On Sat, Jun 15, 2013 at 6:35 AM, Mark Seger <mjseger@xxxxxxxxx> wrote:
Basically everything do it with collectl, a tool I wrote and opensourced almost 10 years ago.  it's numbers are very accurate - I've compared with iostat on numerous occasions whenever I might have had doubts and they always agree.  Since both tools get their data from the same place, /proc/diskstats, it's hard for them not to agree AND its numbers also agree with /proc/fs/xfs.

Here's an example of comparing the two on a short run, leaving off the -m since collectl reports its output in KB.

Device:         rrqm/s   wrqm/s     r/s     w/s    rkB/s    wkB/s avgrq-sz avgqu-sz   await r_await w_await  svctm  %util
sdc               0.00     0.00    0.00  494.00     0.00 126464.00   512.00     0.11    0.22    0.00    0.22   0.22  11.00

#                   <---------reads---------><---------writes---------><--------averages--------> Pct
#Time     Name       KBytes Merged  IOs Size  KBytes Merged  IOs Size  RWSize  QLen  Wait SvcTim Util
10:18:32 sdc1             0      0    0    0  127488      0  498  256     256     1     0      0    7
10:18:33 sdc1             0      0    0    0  118784      0  464  256     256     1     0      0    4

for grins I also ran a set of numbers at a monitoring interval of 0.2 seconds just to see if they were steady and they are:

#                       <---------reads---------><---------writes---------><--------averages--------> Pct
#Time         Name       KBytes Merged  IOs Size  KBytes Merged  IOs Size  RWSize  QLen  Wait SvcTim Util
10:19:50.601 sdc1             0      0    0    0     768      0    3  256     256     0     0      0    0
10:19:50.801 sdc1             0      0    0    0   23296      0   91  256     256     1     0      0   19
10:19:51.001 sdc1             0      0    0    0   32256      0  126  256     256     1     0      0   14
10:19:51.201 sdc1             0      0    0    0   29696      0  116  256     256     1     0      0   19
10:19:51.401 sdc1             0      0    0    0   30464      0  119  256     256     1     0      0    4
10:19:51.601 sdc1             0      0    0    0   32768      0  128  256     256     1     0      0   14

but back to the problem at hand and that's the question why is this happening?

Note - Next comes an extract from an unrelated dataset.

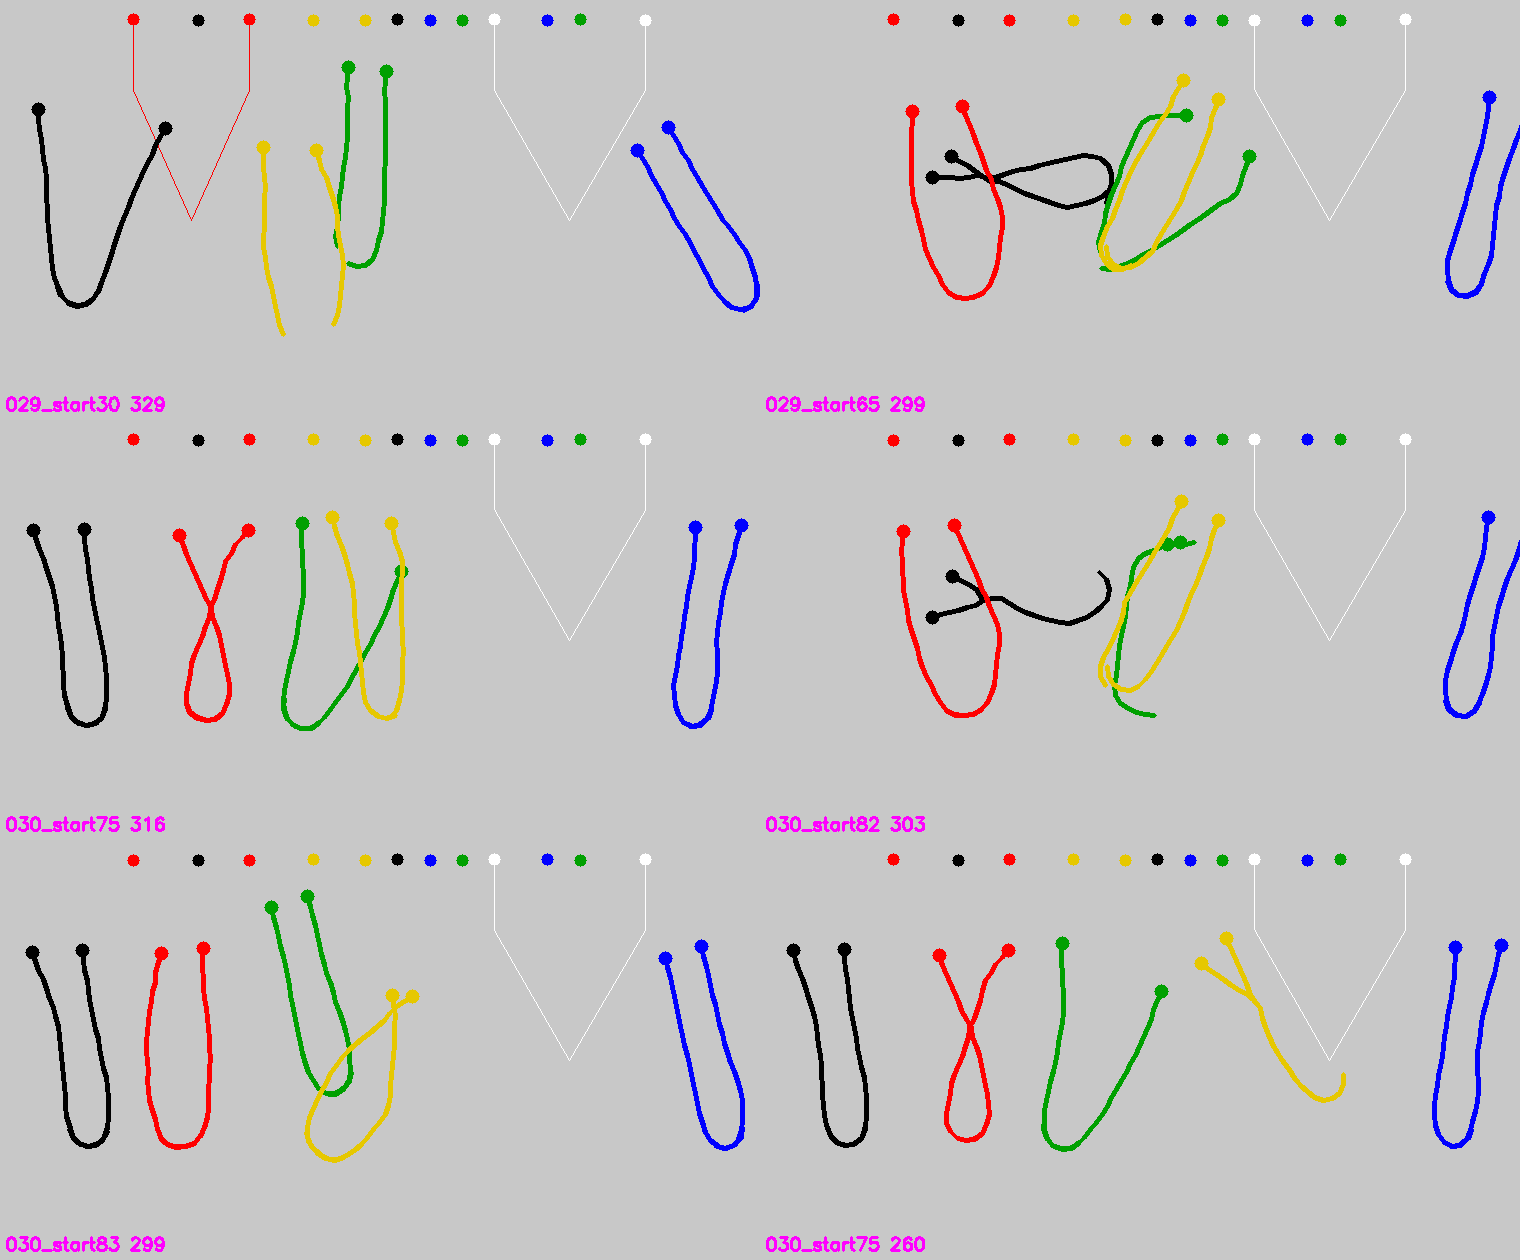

To restate what's going on, I have a very simple script that I'm duplicating what openstack swift is doing, namely to create a file with mkstmp and than running an falloc against it.  The files are being created with a size of zero but it seems that xfs is generating a ton of logging activity.  I had read your posted back in 2011 about speculative preallocation and can't help but wonder if that's what hitting me here.  I also saw where system memory can come into play and this box has 192GB and 12 hyperthreaded cores.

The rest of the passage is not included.